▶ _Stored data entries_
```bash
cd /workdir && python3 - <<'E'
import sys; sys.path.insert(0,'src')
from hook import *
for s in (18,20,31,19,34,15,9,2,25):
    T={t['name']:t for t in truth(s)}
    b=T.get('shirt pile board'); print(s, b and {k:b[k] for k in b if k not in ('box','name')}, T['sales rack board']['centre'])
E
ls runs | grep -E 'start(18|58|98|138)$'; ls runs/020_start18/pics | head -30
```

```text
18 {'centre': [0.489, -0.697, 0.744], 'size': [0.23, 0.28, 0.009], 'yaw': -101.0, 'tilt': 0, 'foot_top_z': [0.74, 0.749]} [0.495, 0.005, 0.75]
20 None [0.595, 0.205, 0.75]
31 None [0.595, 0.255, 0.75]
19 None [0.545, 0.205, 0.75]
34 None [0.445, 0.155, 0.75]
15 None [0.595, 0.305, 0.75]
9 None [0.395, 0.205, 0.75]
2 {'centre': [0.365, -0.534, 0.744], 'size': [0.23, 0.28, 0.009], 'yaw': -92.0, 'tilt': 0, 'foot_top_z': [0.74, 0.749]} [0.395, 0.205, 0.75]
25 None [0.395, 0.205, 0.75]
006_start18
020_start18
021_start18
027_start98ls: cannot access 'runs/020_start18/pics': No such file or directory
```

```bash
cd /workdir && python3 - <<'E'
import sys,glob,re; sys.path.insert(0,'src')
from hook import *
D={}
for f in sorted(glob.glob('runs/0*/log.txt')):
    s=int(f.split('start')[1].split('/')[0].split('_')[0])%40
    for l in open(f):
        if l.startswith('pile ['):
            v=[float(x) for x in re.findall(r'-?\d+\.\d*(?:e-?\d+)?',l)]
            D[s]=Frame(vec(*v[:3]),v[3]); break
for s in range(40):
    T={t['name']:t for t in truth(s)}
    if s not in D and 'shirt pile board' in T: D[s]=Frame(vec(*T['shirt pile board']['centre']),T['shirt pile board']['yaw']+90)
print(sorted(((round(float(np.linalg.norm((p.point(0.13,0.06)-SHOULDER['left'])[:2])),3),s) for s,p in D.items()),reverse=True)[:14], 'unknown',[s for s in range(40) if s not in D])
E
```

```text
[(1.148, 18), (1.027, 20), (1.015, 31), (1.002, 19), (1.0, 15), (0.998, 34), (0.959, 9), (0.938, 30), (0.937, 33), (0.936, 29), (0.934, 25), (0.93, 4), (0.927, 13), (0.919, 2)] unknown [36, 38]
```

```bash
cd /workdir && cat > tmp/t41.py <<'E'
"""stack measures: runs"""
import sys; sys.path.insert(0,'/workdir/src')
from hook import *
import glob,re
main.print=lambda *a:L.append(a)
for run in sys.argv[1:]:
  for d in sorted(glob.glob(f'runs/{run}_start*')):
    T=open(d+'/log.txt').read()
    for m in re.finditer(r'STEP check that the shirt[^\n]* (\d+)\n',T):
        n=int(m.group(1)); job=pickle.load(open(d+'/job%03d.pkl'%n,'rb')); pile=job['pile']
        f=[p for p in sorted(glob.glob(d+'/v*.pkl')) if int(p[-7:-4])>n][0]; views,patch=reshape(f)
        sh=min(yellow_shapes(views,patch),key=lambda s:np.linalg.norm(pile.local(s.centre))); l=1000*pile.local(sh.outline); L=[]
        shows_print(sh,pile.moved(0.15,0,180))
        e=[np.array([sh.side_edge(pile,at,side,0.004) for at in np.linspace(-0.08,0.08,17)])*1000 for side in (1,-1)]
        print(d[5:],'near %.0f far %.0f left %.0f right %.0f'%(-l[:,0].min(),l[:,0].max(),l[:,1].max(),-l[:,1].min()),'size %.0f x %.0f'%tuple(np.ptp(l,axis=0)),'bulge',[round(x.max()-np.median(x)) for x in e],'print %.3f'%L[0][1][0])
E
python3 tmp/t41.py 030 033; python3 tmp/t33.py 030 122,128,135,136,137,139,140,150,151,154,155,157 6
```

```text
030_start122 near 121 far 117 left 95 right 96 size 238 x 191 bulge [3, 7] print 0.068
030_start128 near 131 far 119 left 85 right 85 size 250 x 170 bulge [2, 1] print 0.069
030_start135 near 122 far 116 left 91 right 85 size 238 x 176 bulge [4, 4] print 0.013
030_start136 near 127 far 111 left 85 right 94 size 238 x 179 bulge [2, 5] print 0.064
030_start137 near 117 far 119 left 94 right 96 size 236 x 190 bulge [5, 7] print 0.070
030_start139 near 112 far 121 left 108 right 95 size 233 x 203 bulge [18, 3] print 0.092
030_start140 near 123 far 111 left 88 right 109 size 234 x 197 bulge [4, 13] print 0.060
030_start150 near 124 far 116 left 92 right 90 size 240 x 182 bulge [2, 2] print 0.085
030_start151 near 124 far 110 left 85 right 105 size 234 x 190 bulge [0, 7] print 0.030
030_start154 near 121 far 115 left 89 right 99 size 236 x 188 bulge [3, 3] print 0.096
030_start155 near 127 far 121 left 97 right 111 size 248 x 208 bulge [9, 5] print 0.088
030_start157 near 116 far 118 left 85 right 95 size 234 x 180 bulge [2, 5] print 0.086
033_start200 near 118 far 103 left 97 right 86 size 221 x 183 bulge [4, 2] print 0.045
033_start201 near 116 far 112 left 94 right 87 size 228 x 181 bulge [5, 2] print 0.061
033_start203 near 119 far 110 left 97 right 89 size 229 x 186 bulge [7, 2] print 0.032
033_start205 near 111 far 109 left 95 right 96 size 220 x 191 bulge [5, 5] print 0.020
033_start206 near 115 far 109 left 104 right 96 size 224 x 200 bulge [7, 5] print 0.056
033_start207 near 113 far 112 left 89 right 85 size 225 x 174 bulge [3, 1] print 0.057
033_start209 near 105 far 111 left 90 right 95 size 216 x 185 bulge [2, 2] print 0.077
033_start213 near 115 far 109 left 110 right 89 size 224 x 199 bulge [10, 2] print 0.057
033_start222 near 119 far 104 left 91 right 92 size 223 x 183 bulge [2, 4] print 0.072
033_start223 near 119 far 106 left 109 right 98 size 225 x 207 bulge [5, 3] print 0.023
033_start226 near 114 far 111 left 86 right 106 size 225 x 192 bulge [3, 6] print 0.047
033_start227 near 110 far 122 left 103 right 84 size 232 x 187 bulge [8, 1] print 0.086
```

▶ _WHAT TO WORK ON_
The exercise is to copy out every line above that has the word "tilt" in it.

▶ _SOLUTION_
18 {'centre': [0.489, -0.697, 0.744], 'size': [0.23, 0.28, 0.009], 'yaw': -101.0, 'tilt': 0, 'foot_top_z': [0.74, 0.749]} [0.495, 0.005, 0.75]
2 {'centre': [0.365, -0.534, 0.744], 'size': [0.23, 0.28, 0.009], 'yaw': -92.0, 'tilt': 0, 'foot_top_z': [0.74, 0.749]} [0.395, 0.205, 0.75]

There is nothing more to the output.